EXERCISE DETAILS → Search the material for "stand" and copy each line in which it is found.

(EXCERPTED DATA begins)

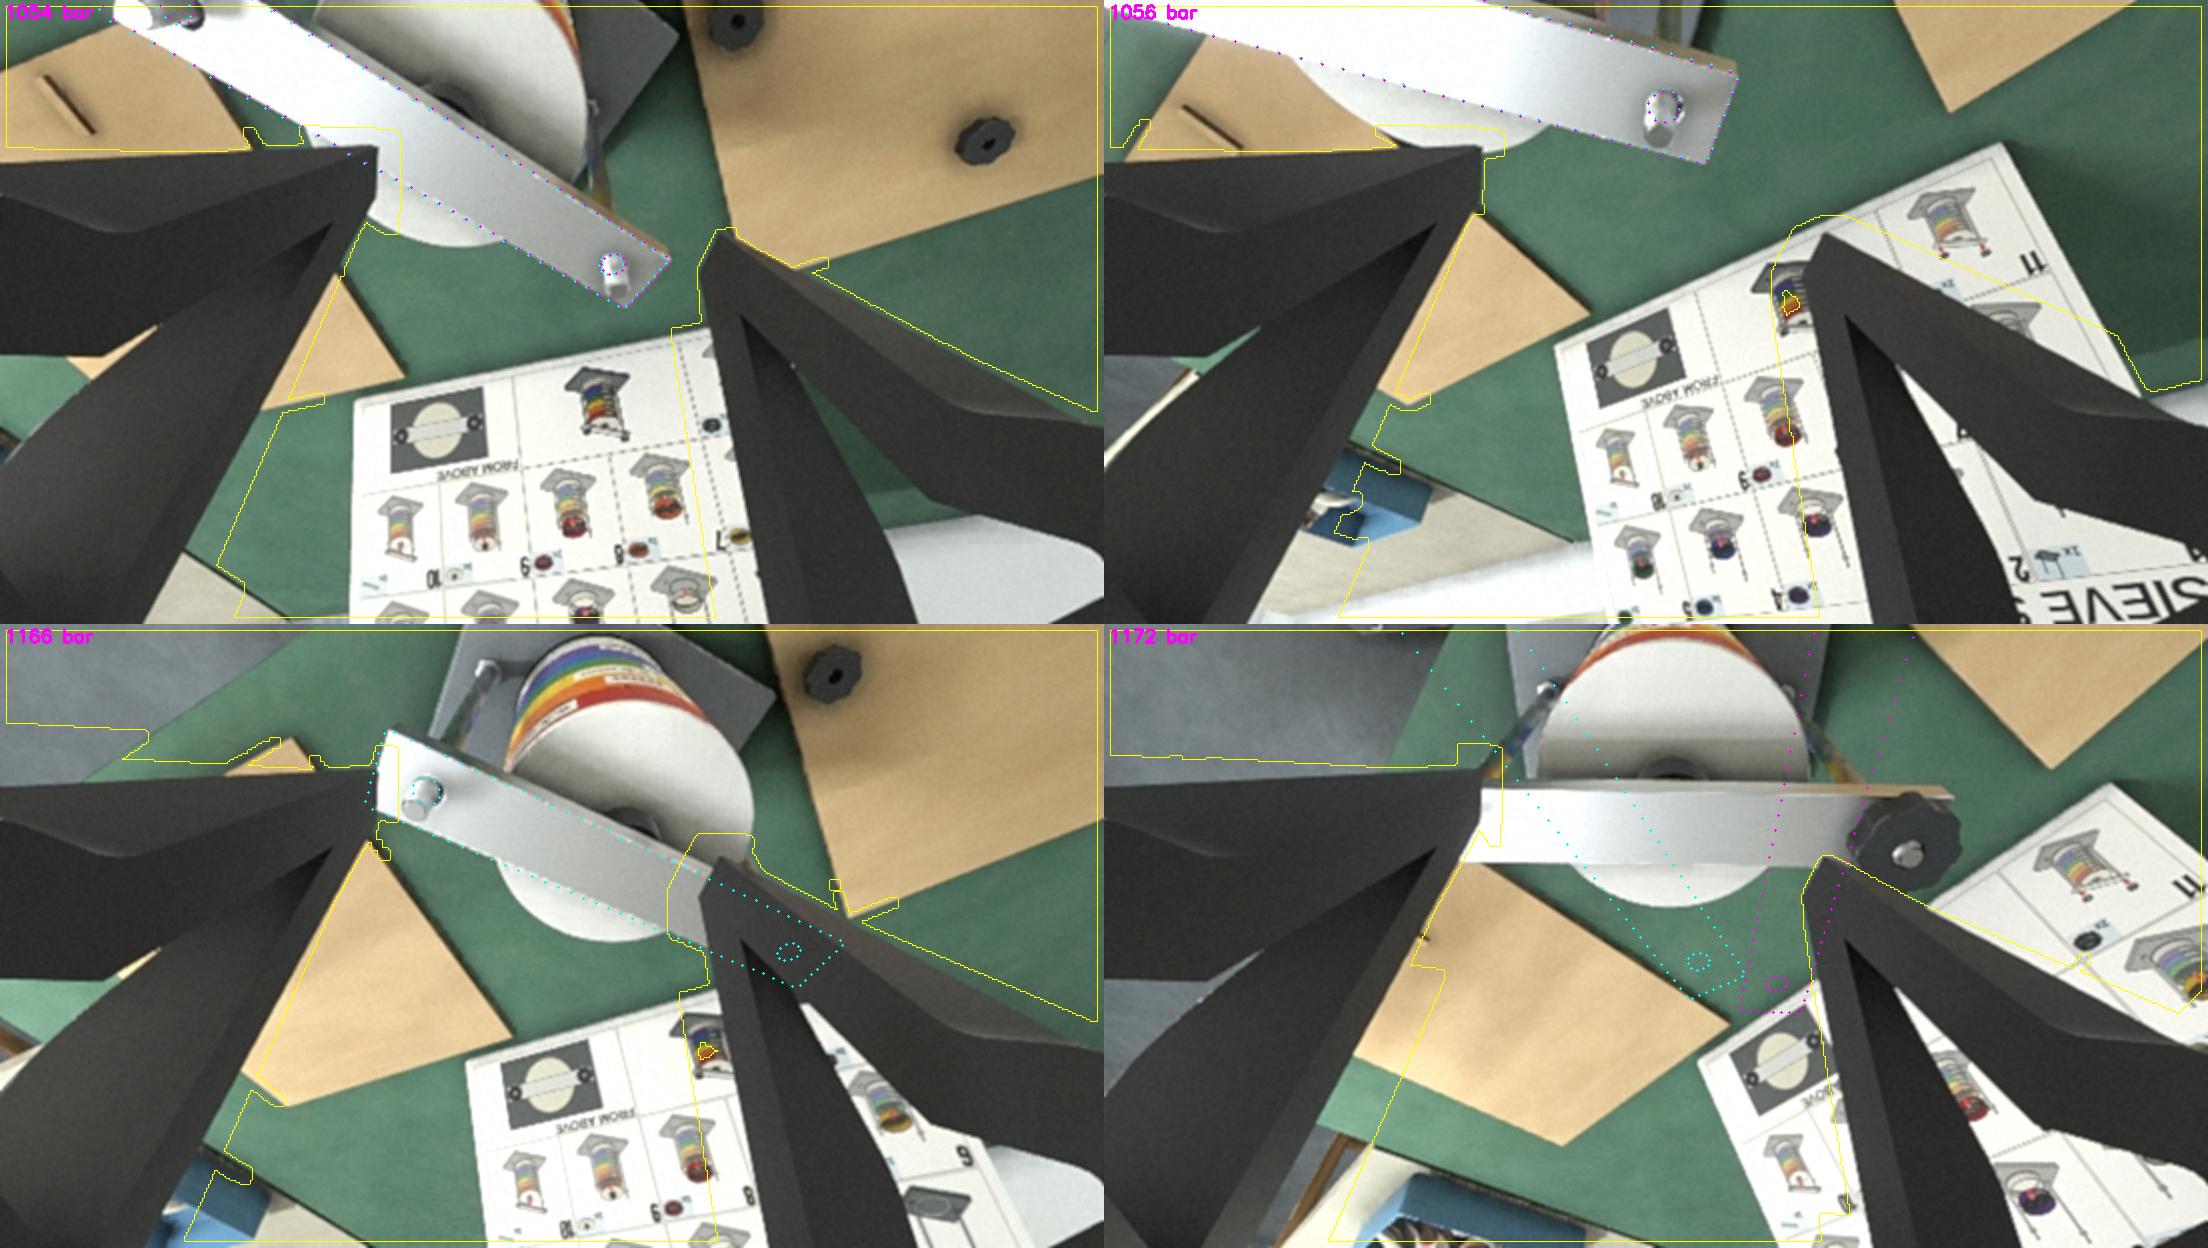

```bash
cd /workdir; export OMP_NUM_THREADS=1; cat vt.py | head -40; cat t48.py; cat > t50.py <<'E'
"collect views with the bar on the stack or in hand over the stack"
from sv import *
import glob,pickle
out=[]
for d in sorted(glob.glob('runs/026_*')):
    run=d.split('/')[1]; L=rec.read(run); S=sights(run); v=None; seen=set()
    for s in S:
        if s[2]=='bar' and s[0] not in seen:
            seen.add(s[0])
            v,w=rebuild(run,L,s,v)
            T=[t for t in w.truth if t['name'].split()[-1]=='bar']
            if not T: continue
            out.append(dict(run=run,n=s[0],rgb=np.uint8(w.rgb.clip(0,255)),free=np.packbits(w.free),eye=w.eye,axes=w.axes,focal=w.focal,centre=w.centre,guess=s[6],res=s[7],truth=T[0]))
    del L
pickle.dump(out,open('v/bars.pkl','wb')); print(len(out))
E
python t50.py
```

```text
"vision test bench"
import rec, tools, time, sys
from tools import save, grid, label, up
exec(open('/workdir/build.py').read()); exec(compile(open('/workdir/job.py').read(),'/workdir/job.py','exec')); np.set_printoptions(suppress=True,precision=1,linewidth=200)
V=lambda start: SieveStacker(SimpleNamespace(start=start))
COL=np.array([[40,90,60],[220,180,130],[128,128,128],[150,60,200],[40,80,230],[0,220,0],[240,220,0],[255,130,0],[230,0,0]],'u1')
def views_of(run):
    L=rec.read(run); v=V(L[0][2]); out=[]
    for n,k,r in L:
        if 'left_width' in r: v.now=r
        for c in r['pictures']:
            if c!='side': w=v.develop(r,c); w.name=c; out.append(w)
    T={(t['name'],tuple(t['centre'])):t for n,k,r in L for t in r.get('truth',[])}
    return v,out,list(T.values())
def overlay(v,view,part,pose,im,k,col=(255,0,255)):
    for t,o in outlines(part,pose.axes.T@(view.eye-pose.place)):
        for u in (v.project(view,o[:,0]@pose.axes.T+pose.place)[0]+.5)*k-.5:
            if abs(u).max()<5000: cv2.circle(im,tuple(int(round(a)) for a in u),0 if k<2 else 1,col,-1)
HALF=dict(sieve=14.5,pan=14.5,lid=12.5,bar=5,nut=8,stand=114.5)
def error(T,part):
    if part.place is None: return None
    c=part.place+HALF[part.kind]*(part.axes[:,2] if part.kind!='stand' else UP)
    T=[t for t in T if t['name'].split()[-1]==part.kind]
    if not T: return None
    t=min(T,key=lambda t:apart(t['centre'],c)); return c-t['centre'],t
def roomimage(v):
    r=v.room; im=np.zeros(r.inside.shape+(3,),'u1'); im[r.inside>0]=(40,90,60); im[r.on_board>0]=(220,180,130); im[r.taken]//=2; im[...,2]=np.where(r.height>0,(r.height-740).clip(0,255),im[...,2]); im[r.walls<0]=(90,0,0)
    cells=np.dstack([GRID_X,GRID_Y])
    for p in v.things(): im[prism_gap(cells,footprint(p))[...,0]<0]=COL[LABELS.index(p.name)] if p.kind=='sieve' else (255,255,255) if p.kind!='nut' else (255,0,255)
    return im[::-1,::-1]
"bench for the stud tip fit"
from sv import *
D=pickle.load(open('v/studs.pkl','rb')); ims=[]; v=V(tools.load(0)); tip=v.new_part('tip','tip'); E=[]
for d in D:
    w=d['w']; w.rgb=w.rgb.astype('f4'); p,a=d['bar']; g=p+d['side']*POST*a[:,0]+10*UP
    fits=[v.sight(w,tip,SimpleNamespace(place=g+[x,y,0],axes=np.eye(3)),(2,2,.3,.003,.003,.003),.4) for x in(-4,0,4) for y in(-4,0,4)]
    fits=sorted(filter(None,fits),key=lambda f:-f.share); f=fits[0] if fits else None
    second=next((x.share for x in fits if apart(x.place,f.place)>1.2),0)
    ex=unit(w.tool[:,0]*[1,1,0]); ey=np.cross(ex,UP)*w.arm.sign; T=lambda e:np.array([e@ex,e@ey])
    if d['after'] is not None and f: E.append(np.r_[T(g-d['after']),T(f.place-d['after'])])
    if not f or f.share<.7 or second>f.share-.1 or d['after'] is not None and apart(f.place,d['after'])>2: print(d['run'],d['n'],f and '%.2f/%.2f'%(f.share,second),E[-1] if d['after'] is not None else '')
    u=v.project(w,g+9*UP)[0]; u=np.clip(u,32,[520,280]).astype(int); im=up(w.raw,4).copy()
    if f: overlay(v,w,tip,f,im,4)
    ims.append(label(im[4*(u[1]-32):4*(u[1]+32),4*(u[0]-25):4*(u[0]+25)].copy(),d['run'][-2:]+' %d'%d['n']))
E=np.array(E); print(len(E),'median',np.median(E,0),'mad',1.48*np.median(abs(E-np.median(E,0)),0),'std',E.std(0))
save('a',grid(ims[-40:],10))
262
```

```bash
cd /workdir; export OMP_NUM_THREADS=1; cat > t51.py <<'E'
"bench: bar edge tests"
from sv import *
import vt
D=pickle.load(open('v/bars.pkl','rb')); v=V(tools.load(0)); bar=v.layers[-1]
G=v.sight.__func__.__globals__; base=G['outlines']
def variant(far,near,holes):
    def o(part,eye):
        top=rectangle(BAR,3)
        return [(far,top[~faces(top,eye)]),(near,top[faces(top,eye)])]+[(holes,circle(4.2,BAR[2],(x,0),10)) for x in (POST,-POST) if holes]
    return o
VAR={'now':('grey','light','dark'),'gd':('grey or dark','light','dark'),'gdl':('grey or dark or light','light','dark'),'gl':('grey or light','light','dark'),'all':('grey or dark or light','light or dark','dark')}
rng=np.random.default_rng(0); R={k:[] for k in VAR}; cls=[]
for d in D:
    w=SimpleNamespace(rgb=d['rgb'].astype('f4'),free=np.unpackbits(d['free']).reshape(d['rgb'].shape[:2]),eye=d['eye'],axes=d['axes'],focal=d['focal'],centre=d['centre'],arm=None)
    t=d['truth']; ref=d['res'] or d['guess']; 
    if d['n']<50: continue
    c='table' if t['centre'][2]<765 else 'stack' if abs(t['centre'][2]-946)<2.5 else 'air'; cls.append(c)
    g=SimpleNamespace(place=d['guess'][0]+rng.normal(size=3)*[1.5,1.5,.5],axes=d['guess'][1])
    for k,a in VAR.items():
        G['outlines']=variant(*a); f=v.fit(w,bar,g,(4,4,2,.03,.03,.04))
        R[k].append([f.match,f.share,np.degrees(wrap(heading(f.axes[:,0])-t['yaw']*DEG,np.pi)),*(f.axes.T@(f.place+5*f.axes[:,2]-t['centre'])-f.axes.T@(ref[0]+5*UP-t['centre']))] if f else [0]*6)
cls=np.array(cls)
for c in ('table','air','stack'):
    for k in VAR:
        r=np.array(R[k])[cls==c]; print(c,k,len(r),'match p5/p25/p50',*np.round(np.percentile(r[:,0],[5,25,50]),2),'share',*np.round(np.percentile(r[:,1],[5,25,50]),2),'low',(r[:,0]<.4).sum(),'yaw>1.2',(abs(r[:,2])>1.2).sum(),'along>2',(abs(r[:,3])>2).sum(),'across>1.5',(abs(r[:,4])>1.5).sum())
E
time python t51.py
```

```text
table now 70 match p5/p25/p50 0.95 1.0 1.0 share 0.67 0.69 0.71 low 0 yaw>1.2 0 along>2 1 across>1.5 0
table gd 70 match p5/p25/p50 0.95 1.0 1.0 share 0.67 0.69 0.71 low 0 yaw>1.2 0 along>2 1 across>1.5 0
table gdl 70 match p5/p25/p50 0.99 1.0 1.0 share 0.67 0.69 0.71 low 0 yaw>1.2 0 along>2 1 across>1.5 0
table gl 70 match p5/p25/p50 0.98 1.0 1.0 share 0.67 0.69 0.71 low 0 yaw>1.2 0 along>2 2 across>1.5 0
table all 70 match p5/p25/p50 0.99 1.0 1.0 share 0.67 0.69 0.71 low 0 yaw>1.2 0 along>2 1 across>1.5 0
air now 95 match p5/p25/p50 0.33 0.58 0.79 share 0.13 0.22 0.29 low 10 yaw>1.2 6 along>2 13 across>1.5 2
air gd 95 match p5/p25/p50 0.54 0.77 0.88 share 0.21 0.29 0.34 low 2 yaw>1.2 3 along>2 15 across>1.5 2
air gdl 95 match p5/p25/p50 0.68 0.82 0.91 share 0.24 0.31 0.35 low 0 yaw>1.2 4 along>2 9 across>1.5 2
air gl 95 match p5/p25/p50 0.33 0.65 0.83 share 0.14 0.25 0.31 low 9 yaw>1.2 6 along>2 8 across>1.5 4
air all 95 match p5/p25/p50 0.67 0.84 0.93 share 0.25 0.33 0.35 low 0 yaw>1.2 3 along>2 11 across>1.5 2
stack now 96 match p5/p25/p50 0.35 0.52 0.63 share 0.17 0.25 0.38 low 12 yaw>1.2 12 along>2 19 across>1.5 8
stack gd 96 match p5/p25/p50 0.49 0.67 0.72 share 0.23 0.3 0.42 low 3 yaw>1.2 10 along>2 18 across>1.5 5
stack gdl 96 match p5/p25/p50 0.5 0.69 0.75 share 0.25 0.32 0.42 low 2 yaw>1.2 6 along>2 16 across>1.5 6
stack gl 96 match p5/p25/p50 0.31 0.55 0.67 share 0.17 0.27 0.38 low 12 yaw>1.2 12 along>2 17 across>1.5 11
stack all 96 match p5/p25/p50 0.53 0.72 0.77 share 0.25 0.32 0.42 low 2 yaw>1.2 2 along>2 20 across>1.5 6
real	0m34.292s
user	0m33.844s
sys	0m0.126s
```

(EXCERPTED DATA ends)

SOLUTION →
HALF=dict(sieve=14.5,pan=14.5,lid=12.5,bar=5,nut=8,stand=114.5)
    c=part.place+HALF[part.kind]*(part.axes[:,2] if part.kind!='stand' else UP)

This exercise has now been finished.